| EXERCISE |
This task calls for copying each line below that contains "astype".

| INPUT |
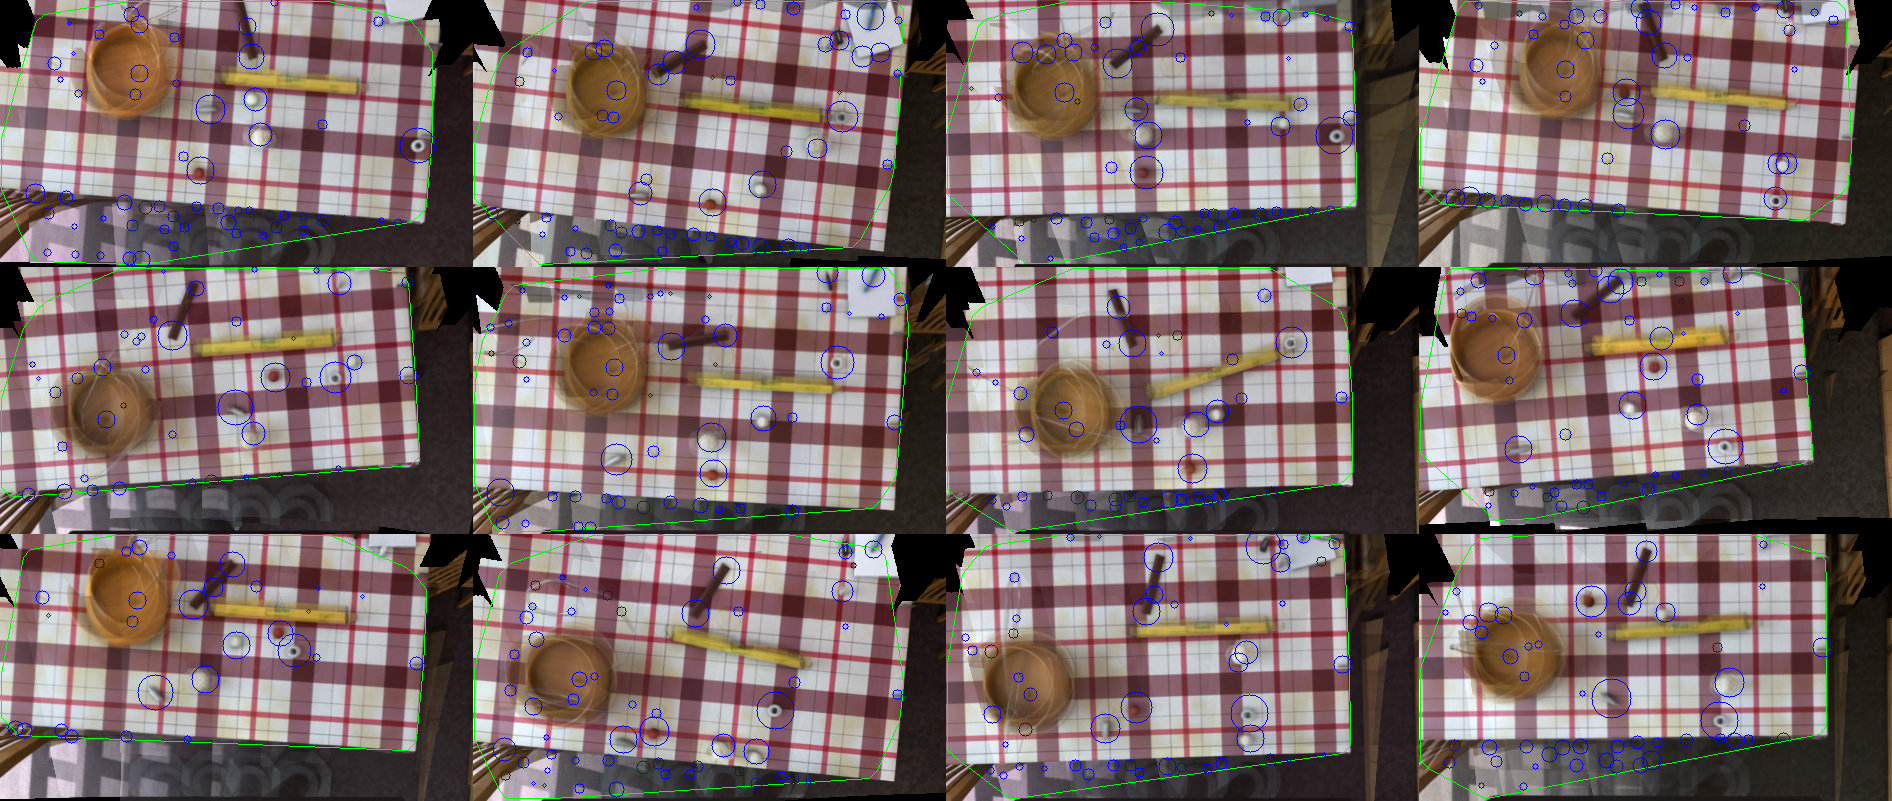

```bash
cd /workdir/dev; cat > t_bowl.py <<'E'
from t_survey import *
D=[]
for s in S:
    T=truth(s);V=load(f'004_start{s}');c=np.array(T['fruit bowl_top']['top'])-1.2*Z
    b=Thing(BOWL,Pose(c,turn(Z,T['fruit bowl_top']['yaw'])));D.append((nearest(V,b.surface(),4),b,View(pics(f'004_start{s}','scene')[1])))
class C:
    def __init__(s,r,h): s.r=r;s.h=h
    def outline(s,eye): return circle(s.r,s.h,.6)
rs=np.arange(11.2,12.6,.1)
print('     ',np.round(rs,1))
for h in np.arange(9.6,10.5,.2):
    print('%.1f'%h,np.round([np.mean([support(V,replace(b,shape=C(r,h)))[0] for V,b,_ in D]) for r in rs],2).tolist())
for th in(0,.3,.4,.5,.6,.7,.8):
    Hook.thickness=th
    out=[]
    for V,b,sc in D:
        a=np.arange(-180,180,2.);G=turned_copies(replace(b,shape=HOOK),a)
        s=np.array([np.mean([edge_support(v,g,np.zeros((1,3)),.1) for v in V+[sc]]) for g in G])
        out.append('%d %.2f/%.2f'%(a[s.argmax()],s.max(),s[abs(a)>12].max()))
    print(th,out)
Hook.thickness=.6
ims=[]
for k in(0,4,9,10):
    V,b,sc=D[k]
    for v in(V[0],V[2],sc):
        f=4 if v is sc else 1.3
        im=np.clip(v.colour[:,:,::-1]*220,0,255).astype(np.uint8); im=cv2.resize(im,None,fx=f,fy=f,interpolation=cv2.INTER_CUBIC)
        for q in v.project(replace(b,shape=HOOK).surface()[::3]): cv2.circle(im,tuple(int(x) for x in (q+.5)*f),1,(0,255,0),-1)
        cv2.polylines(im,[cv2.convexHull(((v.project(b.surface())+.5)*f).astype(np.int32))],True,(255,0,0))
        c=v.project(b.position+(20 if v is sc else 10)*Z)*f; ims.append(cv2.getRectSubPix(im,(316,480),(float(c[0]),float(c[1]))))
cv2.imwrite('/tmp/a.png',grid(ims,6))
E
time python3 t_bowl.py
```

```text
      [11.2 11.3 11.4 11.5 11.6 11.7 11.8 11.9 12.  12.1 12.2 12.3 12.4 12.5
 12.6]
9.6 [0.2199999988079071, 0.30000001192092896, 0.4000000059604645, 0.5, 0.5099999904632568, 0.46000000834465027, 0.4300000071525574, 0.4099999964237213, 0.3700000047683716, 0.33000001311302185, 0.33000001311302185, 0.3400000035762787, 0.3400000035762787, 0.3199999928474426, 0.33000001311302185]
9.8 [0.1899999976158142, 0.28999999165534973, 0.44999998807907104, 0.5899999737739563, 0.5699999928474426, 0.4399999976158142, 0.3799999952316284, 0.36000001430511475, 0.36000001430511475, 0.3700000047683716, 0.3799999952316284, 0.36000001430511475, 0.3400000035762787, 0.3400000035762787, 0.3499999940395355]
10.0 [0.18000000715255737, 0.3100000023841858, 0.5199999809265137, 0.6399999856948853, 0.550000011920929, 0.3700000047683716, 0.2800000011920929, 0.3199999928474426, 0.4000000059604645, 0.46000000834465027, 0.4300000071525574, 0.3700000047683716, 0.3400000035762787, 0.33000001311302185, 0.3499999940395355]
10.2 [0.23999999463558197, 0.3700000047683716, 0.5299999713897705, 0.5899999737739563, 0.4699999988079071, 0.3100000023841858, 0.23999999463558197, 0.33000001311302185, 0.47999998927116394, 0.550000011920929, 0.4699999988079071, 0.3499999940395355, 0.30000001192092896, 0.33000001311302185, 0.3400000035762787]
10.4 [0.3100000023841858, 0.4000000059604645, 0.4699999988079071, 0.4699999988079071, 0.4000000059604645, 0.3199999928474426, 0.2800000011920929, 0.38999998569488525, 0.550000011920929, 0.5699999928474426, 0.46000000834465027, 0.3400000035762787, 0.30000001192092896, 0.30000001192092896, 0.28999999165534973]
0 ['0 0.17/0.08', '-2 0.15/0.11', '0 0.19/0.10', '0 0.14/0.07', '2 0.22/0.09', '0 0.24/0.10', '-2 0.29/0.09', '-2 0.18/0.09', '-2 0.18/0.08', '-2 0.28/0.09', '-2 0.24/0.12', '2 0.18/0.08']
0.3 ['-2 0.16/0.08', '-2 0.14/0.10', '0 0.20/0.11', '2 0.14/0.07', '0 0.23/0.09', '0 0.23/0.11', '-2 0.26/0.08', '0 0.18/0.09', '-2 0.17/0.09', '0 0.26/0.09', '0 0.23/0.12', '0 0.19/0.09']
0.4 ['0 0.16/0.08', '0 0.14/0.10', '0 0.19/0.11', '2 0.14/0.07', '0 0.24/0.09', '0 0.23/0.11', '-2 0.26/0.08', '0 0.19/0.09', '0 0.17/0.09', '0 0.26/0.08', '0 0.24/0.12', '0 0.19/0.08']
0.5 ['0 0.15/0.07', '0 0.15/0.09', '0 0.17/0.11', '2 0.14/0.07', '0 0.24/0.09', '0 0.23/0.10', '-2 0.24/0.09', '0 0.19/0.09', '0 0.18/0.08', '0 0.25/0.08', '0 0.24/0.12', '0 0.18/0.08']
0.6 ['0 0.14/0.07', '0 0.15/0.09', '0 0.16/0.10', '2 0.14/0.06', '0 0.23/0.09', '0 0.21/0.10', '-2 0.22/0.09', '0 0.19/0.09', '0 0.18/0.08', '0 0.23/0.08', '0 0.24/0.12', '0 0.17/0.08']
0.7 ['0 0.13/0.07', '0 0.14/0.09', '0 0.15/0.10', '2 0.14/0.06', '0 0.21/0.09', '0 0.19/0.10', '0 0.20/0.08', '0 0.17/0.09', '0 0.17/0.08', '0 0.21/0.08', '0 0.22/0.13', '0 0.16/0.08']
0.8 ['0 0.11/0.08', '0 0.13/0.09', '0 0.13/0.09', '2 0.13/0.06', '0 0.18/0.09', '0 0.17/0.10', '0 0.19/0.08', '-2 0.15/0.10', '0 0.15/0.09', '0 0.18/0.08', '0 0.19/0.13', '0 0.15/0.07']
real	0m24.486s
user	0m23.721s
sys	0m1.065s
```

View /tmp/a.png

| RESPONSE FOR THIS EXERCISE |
        im=np.clip(v.colour[:,:,::-1]*220,0,255).astype(np.uint8); im=cv2.resize(im,None,fx=f,fy=f,interpolation=cv2.INTER_CUBIC)
        cv2.polylines(im,[cv2.convexHull(((v.project(b.surface())+.5)*f).astype(np.int32))],True,(255,0,0))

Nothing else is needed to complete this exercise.